Students, schools and the federal government exchanged lawsuits on various cases related to the edict, which the Trump administration has since rescinded.

The Department of Health and Human Services is now leading an effort to establish a legal definition of sex under Title IX anti-discrimination laws, according to The New York Times.

A memo from the department advocated for the government’s “Big Four” – Departments of Education, Justice, Health and Human Services, and Labor – to adopt a definition “on a biological basis that is clear, grounded in science, objective and administrable.”

“Sex means a person’s status as male or female based on immutable biological traits identifiable by or before birth,” the memo read. “The sex listed on a person’s birth certificate, as originally issued, shall constitute definitive proof of a person’s sex unless rebutted by reliable genetic evidence.”

Transgender issues continue to boil over in local schools, as well.

The West Point School Board fired French teacher Peter Vlaming for subordination on Thursday for not using a transgender student’s preferred pronouns.

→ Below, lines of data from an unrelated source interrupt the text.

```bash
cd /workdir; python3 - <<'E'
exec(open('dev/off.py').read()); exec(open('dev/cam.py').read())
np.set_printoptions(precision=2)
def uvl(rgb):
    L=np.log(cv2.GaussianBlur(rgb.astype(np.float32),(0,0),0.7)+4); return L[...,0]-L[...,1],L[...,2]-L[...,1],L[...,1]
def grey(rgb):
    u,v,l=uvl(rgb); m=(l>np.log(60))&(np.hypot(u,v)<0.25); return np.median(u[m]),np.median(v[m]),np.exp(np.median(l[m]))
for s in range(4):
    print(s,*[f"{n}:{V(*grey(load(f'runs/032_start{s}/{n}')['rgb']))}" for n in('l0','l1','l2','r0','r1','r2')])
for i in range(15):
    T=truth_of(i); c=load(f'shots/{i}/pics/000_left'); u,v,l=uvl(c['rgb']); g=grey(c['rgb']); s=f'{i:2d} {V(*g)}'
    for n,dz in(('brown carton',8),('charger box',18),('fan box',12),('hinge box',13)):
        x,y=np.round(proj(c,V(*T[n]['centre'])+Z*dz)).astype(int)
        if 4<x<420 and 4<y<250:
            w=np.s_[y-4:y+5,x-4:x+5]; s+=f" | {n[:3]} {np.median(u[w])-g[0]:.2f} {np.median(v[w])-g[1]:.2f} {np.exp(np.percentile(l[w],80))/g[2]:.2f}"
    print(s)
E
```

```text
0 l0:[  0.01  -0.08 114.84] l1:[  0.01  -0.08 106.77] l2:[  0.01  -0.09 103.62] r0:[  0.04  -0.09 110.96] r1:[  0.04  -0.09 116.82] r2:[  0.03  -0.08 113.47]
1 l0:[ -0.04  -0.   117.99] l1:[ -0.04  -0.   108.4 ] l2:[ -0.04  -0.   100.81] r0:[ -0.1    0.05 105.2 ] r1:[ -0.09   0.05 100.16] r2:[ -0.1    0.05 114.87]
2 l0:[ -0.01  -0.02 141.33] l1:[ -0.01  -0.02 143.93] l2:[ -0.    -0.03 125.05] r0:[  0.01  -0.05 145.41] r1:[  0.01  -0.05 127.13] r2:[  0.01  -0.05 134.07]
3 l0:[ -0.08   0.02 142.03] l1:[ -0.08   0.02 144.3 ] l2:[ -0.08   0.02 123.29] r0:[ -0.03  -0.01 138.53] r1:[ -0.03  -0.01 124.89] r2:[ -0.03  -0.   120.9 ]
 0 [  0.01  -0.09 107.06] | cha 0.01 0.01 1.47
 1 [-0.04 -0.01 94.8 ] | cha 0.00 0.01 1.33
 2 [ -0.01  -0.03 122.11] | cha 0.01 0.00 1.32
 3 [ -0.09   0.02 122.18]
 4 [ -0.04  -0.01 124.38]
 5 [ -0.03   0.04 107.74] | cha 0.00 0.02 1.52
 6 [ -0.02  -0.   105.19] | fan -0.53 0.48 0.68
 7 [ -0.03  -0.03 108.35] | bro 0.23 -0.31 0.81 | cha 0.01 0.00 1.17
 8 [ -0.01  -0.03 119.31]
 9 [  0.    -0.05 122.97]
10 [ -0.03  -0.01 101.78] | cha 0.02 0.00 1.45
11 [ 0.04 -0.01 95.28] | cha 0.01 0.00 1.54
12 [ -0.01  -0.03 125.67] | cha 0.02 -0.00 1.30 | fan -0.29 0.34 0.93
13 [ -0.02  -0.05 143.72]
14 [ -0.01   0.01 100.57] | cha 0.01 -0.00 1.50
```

The female student was in Vlaming’s class last year and transitioned to male for this school year. Vlaming told his superiors that his Christian faith prevented him from using male pronouns and offered to avoid feminine pronouns as a compromise, the Associated Press reports.

Vlaming said the offer for “mutual tolerance” was rejected, and he ultimately lost his job for views shared by “most of the world for most of human history.”

“That is not tolerance,” he said. “That is coercion.”